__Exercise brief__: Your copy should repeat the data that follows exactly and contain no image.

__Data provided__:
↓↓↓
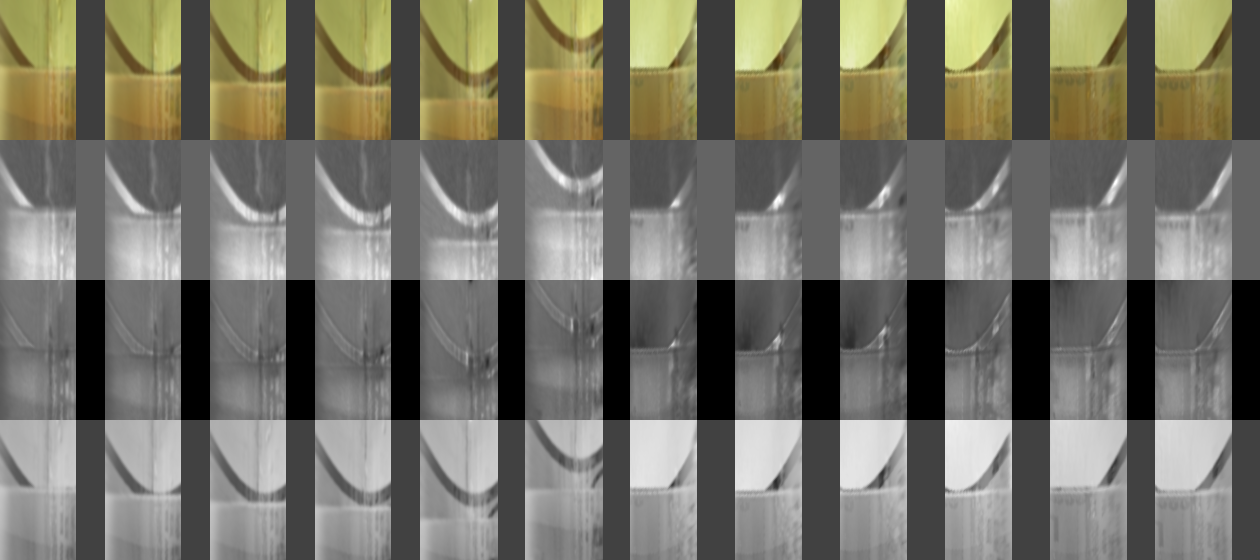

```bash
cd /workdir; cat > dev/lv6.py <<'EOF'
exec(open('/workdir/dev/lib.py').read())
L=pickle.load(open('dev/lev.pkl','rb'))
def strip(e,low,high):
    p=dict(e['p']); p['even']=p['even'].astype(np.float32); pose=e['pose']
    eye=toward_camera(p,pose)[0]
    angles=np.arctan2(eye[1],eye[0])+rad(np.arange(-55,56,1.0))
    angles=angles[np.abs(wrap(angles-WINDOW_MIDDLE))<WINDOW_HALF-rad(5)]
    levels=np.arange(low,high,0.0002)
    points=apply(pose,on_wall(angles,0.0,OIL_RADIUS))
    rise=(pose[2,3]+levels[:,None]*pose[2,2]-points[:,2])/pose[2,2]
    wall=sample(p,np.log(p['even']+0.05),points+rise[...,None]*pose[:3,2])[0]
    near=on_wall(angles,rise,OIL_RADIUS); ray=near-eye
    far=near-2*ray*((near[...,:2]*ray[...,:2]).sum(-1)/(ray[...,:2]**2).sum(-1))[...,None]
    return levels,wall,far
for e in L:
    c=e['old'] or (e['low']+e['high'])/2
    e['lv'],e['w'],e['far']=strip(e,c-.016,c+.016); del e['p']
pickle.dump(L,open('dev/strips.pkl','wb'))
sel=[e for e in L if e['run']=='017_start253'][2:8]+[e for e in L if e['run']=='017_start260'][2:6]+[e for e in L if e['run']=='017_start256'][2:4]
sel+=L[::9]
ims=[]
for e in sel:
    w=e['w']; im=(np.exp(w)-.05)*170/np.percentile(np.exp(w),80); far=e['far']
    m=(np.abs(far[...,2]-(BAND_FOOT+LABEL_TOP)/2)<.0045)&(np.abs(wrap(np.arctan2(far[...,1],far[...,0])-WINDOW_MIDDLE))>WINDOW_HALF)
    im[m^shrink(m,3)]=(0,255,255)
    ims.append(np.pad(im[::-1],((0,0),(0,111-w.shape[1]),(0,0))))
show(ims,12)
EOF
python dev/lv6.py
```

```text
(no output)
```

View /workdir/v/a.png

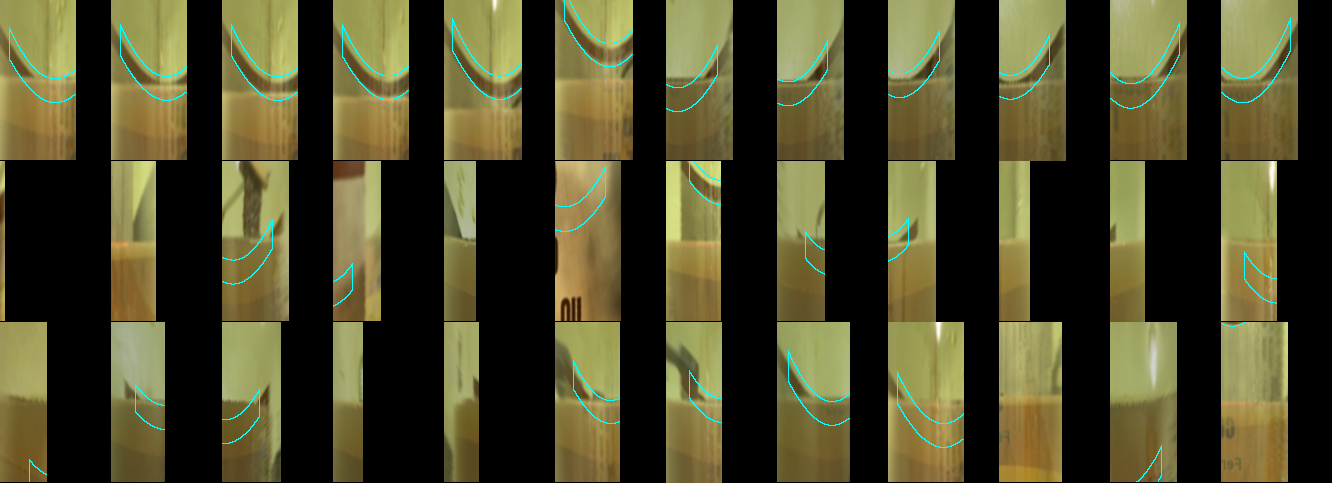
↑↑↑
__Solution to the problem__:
```bash
cd /workdir; cat > dev/lv6.py <<'EOF'
exec(open('/workdir/dev/lib.py').read())
L=pickle.load(open('dev/lev.pkl','rb'))
def strip(e,low,high):
    p=dict(e['p']); p['even']=p['even'].astype(np.float32); pose=e['pose']
    eye=toward_camera(p,pose)[0]
    angles=np.arctan2(eye[1],eye[0])+rad(np.arange(-55,56,1.0))
    angles=angles[np.abs(wrap(angles-WINDOW_MIDDLE))<WINDOW_HALF-rad(5)]
    levels=np.arange(low,high,0.0002)
    points=apply(pose,on_wall(angles,0.0,OIL_RADIUS))
    rise=(pose[2,3]+levels[:,None]*pose[2,2]-points[:,2])/pose[2,2]
    wall=sample(p,np.log(p['even']+0.05),points+rise[...,None]*pose[:3,2])[0]
    near=on_wall(angles,rise,OIL_RADIUS); ray=near-eye
    far=near-2*ray*((near[...,:2]*ray[...,:2]).sum(-1)/(ray[...,:2]**2).sum(-1))[...,None]
    return levels,wall,far
for e in L:
    c=e['old'] or (e['low']+e['high'])/2
    e['lv'],e['w'],e['far']=strip(e,c-.016,c+.016); del e['p']
pickle.dump(L,open('dev/strips.pkl','wb'))
sel=[e for e in L if e['run']=='017_start253'][2:8]+[e for e in L if e['run']=='017_start260'][2:6]+[e for e in L if e['run']=='017_start256'][2:4]
sel+=L[::9]
ims=[]
for e in sel:
    w=e['w']; im=(np.exp(w)-.05)*170/np.percentile(np.exp(w),80); far=e['far']
    m=(np.abs(far[...,2]-(BAND_FOOT+LABEL_TOP)/2)<.0045)&(np.abs(wrap(np.arctan2(far[...,1],far[...,0])-WINDOW_MIDDLE))>WINDOW_HALF)
    im[m^shrink(m,3)]=(0,255,255)
    ims.append(np.pad(im[::-1],((0,0),(0,111-w.shape[1]),(0,0))))
show(ims,12)
EOF
python dev/lv6.py
```

```text
(no output)
```

View /workdir/v/a.png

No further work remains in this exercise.